Ângelo Augusto Araújo1; Anselmo Mariano Fontes2; Vitalina Martins de Araújo Neta3; José Fernando C. Junior4; Max Rollemberg Góis5
DOI: 10.1590/S0004-27492004000300029
RESUMO
O melanoma maligno de úvea é uma doença muito rara antes dos 30 anos de idade. Este é um relato de um caso de melanoma epitelióide de coróide em adolescente de 12 anos cujo diagnóstico presuntivo foi realizado por exame clínico, ressonância e ultra-sonografia sendo confirmado por meio de exame anatomopatológico.
Descritores: Melanoma; Neoplasias da coróide; Neoplasias da úvea; Imagem por ressonância magnética; Relato de caso
ABSTRACT
Uveal malignant melanoma is uncommon before thirty years of age. This is a case report of a 12-year-old girl with choroidal epithelioid melanoma whose presumptive diagnostic was made by clinical examination, magnetic resonance imaging and ultrasound and was confirmed by anatomopathological examination.
Keywords: Melanoma; Choroid neoplasms; Uveal neoplasms; Magnetic resonance imaging; Case report
INTRODUÇÃO
O melanoma maligno de coróide é uma doença muito rara antes dos 30 anos de idade(1-3).
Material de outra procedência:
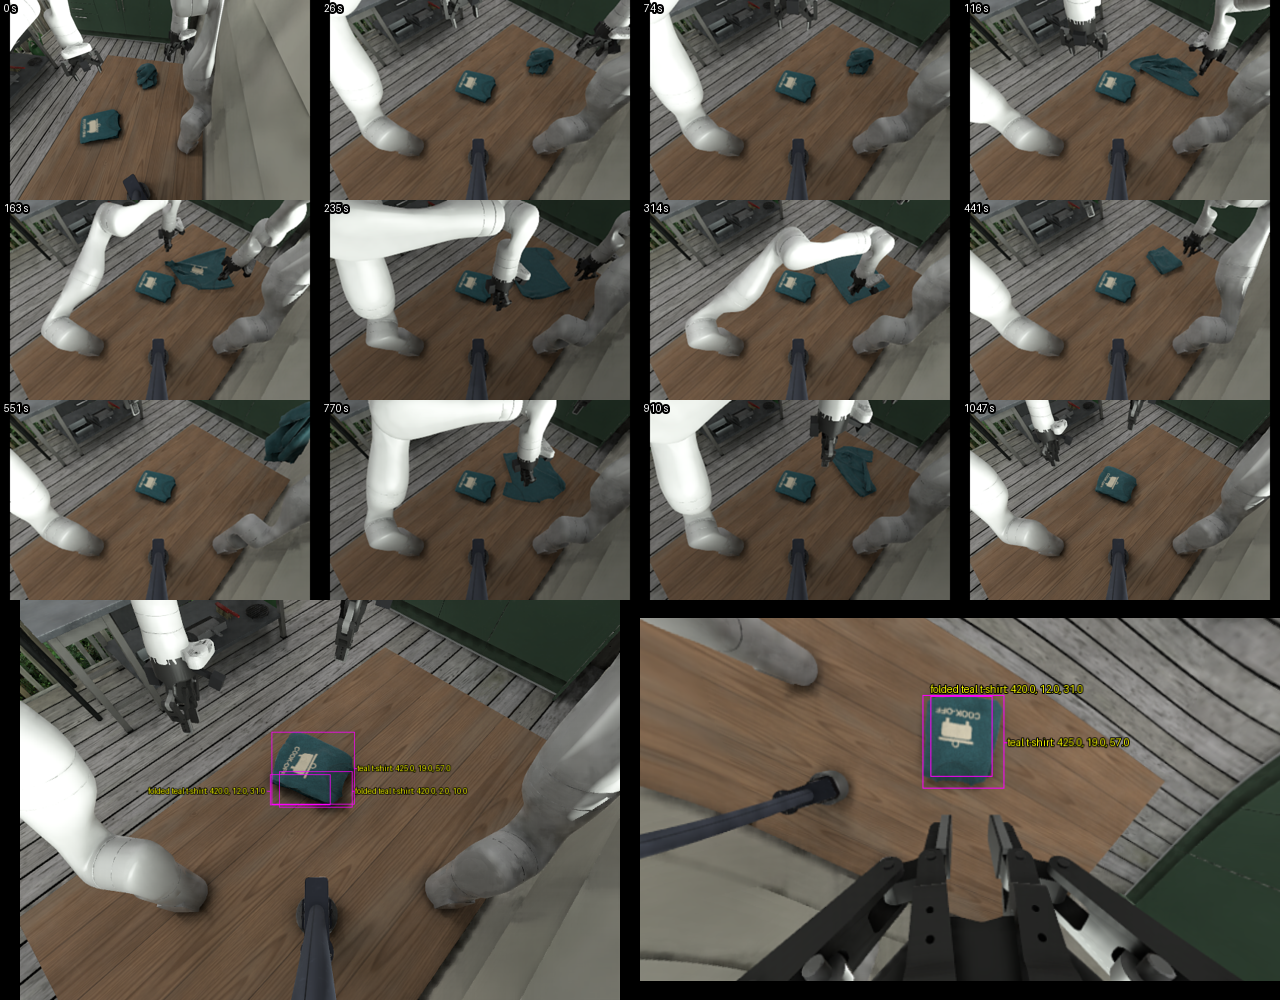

Estudos(2,4-6) demonstram que o acometimento antes desta faixa etária corresponde a aproximadamente 1-15 casos em 1000. A maioria dos pacientes com essa patologia está acima dos 50 anos de idade(1,3-4).
Neste relato, demonstra-se a importância dos exames complementares e de um bom discernimento clínico para melhor definição quanto a diagnóstico e terapêutica, já que o melanoma epitelial de coróide é um tumor que reserva pior prognóstico(5) entre os tipos de melanomas de coróide.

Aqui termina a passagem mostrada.